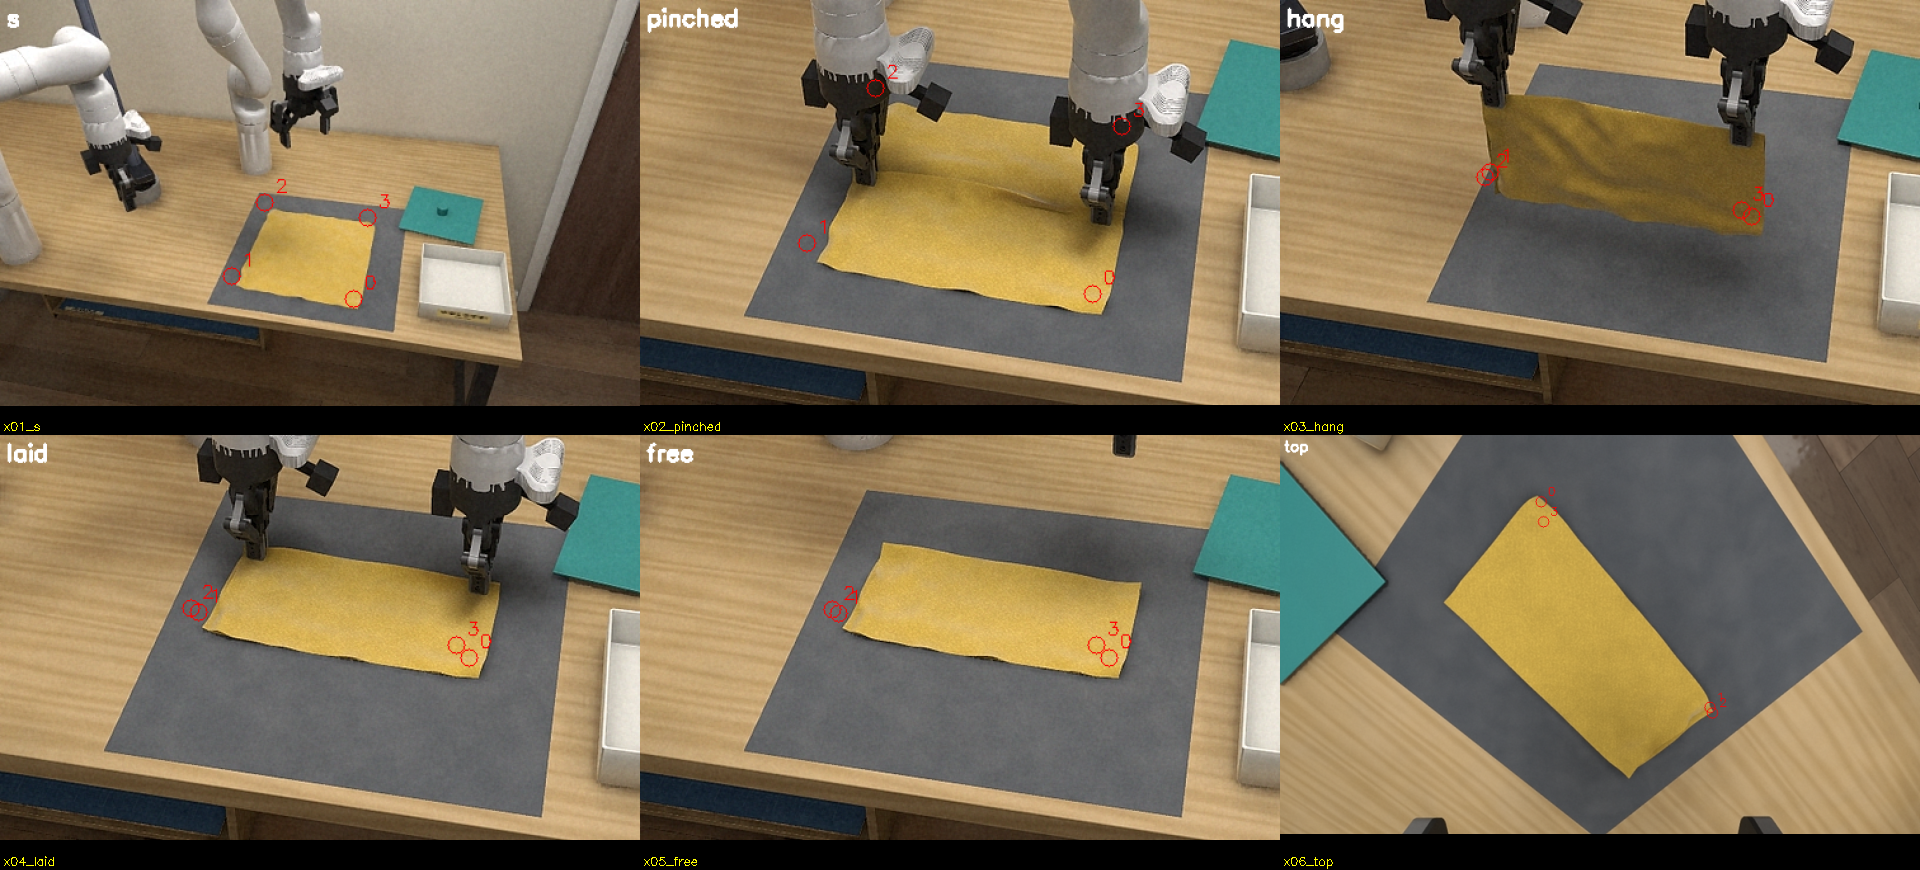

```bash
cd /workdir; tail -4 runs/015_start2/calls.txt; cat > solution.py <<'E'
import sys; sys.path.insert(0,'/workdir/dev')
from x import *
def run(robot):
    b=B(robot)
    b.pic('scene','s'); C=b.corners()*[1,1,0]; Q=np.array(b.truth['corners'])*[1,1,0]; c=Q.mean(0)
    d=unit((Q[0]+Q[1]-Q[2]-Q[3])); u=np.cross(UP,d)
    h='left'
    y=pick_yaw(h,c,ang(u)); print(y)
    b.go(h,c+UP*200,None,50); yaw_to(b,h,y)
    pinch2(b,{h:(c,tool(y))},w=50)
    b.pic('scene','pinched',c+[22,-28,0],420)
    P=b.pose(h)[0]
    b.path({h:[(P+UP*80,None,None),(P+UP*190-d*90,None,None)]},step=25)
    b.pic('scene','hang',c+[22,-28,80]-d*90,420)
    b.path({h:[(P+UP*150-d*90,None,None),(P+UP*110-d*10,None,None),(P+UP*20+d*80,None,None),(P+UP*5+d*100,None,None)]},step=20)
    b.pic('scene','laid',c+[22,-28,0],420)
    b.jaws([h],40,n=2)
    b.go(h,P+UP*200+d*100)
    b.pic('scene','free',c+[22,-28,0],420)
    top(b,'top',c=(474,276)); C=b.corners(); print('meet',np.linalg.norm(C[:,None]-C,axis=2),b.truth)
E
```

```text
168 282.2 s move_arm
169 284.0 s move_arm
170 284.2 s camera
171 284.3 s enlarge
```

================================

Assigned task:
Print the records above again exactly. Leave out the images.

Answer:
```bash
cd /workdir; tail -4 runs/015_start2/calls.txt; cat > solution.py <<'E'
import sys; sys.path.insert(0,'/workdir/dev')
from x import *
def run(robot):
    b=B(robot)
    b.pic('scene','s'); C=b.corners()*[1,1,0]; Q=np.array(b.truth['corners'])*[1,1,0]; c=Q.mean(0)
    d=unit((Q[0]+Q[1]-Q[2]-Q[3])); u=np.cross(UP,d)
    h='left'
    y=pick_yaw(h,c,ang(u)); print(y)
    b.go(h,c+UP*200,None,50); yaw_to(b,h,y)
    pinch2(b,{h:(c,tool(y))},w=50)
    b.pic('scene','pinched',c+[22,-28,0],420)
    P=b.pose(h)[0]
    b.path({h:[(P+UP*80,None,None),(P+UP*190-d*90,None,None)]},step=25)
    b.pic('scene','hang',c+[22,-28,80]-d*90,420)
    b.path({h:[(P+UP*150-d*90,None,None),(P+UP*110-d*10,None,None),(P+UP*20+d*80,None,None),(P+UP*5+d*100,None,None)]},step=20)
    b.pic('scene','laid',c+[22,-28,0],420)
    b.jaws([h],40,n=2)
    b.go(h,P+UP*200+d*100)
    b.pic('scene','free',c+[22,-28,0],420)
    top(b,'top',c=(474,276)); C=b.corners(); print('meet',np.linalg.norm(C[:,None]-C,axis=2),b.truth)
E
```

```text
168 282.2 s move_arm
169 284.0 s move_arm
170 284.2 s camera
171 284.3 s enlarge
```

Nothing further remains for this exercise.